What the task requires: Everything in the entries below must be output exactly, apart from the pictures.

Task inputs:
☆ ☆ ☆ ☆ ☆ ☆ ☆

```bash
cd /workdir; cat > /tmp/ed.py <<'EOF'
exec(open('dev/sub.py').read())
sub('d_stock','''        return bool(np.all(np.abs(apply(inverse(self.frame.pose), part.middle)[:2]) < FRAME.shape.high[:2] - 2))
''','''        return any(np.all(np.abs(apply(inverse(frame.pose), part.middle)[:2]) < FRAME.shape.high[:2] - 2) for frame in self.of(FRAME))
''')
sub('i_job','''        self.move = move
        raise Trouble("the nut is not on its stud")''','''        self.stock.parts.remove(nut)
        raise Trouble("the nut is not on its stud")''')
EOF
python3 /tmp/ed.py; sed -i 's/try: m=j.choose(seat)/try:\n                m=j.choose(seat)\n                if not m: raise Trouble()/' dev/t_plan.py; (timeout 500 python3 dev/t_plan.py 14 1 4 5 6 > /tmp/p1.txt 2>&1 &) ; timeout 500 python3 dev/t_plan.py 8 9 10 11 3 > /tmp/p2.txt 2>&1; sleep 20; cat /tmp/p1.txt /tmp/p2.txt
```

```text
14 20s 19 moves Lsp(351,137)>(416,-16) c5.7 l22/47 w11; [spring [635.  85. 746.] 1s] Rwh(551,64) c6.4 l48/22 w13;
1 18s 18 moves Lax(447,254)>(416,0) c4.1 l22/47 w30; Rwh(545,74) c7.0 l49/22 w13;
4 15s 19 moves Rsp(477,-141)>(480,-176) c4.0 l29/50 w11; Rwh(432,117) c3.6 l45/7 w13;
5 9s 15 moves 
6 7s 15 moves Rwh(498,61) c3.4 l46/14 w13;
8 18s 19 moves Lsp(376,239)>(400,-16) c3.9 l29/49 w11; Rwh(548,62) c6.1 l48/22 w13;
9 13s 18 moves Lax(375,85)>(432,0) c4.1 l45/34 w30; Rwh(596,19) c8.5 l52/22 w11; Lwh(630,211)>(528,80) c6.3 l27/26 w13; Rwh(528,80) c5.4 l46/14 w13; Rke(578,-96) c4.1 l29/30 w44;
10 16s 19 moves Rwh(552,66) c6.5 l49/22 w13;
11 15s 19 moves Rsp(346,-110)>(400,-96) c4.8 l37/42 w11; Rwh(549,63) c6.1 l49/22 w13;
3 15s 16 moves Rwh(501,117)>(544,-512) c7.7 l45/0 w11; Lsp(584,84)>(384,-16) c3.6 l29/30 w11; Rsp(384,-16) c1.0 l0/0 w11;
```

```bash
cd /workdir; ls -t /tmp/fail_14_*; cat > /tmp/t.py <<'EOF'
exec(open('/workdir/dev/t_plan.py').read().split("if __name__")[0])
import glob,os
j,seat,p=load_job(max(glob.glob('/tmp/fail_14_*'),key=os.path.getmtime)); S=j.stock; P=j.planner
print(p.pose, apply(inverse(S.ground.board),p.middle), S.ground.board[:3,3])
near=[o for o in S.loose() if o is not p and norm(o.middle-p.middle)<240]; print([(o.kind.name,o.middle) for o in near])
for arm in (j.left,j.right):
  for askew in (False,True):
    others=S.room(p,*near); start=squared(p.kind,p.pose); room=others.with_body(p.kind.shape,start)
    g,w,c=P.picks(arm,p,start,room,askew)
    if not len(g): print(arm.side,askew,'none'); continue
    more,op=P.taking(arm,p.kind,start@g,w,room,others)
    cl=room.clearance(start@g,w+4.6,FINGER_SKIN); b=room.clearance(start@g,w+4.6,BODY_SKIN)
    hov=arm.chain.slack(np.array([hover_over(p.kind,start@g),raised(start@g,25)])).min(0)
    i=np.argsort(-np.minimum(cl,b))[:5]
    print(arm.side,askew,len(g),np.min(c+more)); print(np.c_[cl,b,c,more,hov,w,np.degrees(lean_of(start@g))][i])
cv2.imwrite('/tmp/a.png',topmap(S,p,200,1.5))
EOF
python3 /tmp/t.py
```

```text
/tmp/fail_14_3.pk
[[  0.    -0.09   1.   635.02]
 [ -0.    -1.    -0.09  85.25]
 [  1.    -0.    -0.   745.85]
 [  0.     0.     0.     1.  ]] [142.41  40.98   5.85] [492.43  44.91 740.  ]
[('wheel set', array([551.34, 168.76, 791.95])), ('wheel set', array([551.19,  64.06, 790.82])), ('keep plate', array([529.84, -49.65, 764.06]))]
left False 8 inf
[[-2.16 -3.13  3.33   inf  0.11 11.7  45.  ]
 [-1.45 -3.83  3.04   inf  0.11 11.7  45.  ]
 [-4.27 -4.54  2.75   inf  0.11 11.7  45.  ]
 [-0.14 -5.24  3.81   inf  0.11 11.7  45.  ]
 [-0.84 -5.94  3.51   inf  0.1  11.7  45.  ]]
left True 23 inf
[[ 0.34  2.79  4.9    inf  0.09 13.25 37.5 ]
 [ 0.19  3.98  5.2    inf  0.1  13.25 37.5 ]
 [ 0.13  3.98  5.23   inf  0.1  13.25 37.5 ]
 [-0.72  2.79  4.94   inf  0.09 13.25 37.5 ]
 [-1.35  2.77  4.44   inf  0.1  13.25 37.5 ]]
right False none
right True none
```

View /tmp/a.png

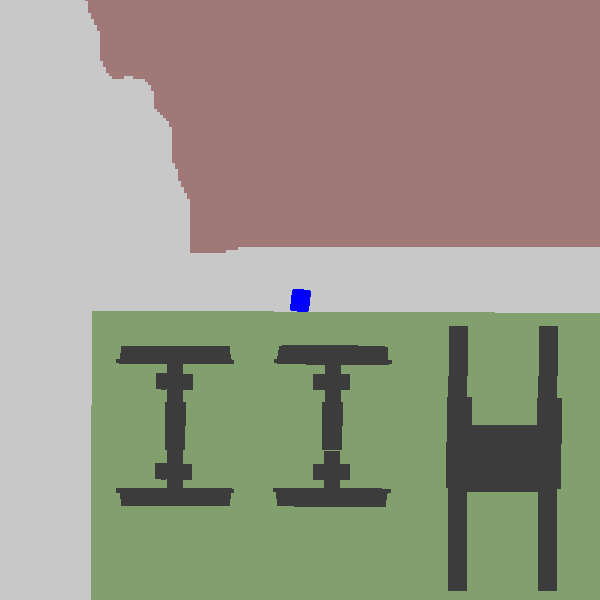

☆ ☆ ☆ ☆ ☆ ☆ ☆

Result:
```bash
cd /workdir; cat > /tmp/ed.py <<'EOF'
exec(open('dev/sub.py').read())
sub('d_stock','''        return bool(np.all(np.abs(apply(inverse(self.frame.pose), part.middle)[:2]) < FRAME.shape.high[:2] - 2))
''','''        return any(np.all(np.abs(apply(inverse(frame.pose), part.middle)[:2]) < FRAME.shape.high[:2] - 2) for frame in self.of(FRAME))
''')
sub('i_job','''        self.move = move
        raise Trouble("the nut is not on its stud")''','''        self.stock.parts.remove(nut)
        raise Trouble("the nut is not on its stud")''')
EOF
python3 /tmp/ed.py; sed -i 's/try: m=j.choose(seat)/try:\n                m=j.choose(seat)\n                if not m: raise Trouble()/' dev/t_plan.py; (timeout 500 python3 dev/t_plan.py 14 1 4 5 6 > /tmp/p1.txt 2>&1 &) ; timeout 500 python3 dev/t_plan.py 8 9 10 11 3 > /tmp/p2.txt 2>&1; sleep 20; cat /tmp/p1.txt /tmp/p2.txt
```

```text
14 20s 19 moves Lsp(351,137)>(416,-16) c5.7 l22/47 w11; [spring [635.  85. 746.] 1s] Rwh(551,64) c6.4 l48/22 w13;
1 18s 18 moves Lax(447,254)>(416,0) c4.1 l22/47 w30; Rwh(545,74) c7.0 l49/22 w13;
4 15s 19 moves Rsp(477,-141)>(480,-176) c4.0 l29/50 w11; Rwh(432,117) c3.6 l45/7 w13;
5 9s 15 moves 
6 7s 15 moves Rwh(498,61) c3.4 l46/14 w13;
8 18s 19 moves Lsp(376,239)>(400,-16) c3.9 l29/49 w11; Rwh(548,62) c6.1 l48/22 w13;
9 13s 18 moves Lax(375,85)>(432,0) c4.1 l45/34 w30; Rwh(596,19) c8.5 l52/22 w11; Lwh(630,211)>(528,80) c6.3 l27/26 w13; Rwh(528,80) c5.4 l46/14 w13; Rke(578,-96) c4.1 l29/30 w44;
10 16s 19 moves Rwh(552,66) c6.5 l49/22 w13;
11 15s 19 moves Rsp(346,-110)>(400,-96) c4.8 l37/42 w11; Rwh(549,63) c6.1 l49/22 w13;
3 15s 16 moves Rwh(501,117)>(544,-512) c7.7 l45/0 w11; Lsp(584,84)>(384,-16) c3.6 l29/30 w11; Rsp(384,-16) c1.0 l0/0 w11;
```

```bash
cd /workdir; ls -t /tmp/fail_14_*; cat > /tmp/t.py <<'EOF'
exec(open('/workdir/dev/t_plan.py').read().split("if __name__")[0])
import glob,os
j,seat,p=load_job(max(glob.glob('/tmp/fail_14_*'),key=os.path.getmtime)); S=j.stock; P=j.planner
print(p.pose, apply(inverse(S.ground.board),p.middle), S.ground.board[:3,3])
near=[o for o in S.loose() if o is not p and norm(o.middle-p.middle)<240]; print([(o.kind.name,o.middle) for o in near])
for arm in (j.left,j.right):
  for askew in (False,True):
    others=S.room(p,*near); start=squared(p.kind,p.pose); room=others.with_body(p.kind.shape,start)
    g,w,c=P.picks(arm,p,start,room,askew)
    if not len(g): print(arm.side,askew,'none'); continue
    more,op=P.taking(arm,p.kind,start@g,w,room,others)
    cl=room.clearance(start@g,w+4.6,FINGER_SKIN); b=room.clearance(start@g,w+4.6,BODY_SKIN)
    hov=arm.chain.slack(np.array([hover_over(p.kind,start@g),raised(start@g,25)])).min(0)
    i=np.argsort(-np.minimum(cl,b))[:5]
    print(arm.side,askew,len(g),np.min(c+more)); print(np.c_[cl,b,c,more,hov,w,np.degrees(lean_of(start@g))][i])
cv2.imwrite('/tmp/a.png',topmap(S,p,200,1.5))
EOF
python3 /tmp/t.py
```

```text
/tmp/fail_14_3.pk
[[  0.    -0.09   1.   635.02]
 [ -0.    -1.    -0.09  85.25]
 [  1.    -0.    -0.   745.85]
 [  0.     0.     0.     1.  ]] [142.41  40.98   5.85] [492.43  44.91 740.  ]
[('wheel set', array([551.34, 168.76, 791.95])), ('wheel set', array([551.19,  64.06, 790.82])), ('keep plate', array([529.84, -49.65, 764.06]))]
left False 8 inf
[[-2.16 -3.13  3.33   inf  0.11 11.7  45.  ]
 [-1.45 -3.83  3.04   inf  0.11 11.7  45.  ]
 [-4.27 -4.54  2.75   inf  0.11 11.7  45.  ]
 [-0.14 -5.24  3.81   inf  0.11 11.7  45.  ]
 [-0.84 -5.94  3.51   inf  0.1  11.7  45.  ]]
left True 23 inf
[[ 0.34  2.79  4.9    inf  0.09 13.25 37.5 ]
 [ 0.19  3.98  5.2    inf  0.1  13.25 37.5 ]
 [ 0.13  3.98  5.23   inf  0.1  13.25 37.5 ]
 [-0.72  2.79  4.94   inf  0.09 13.25 37.5 ]
 [-1.35  2.77  4.44   inf  0.1  13.25 37.5 ]]
right False none
right True none
```

View /tmp/a.png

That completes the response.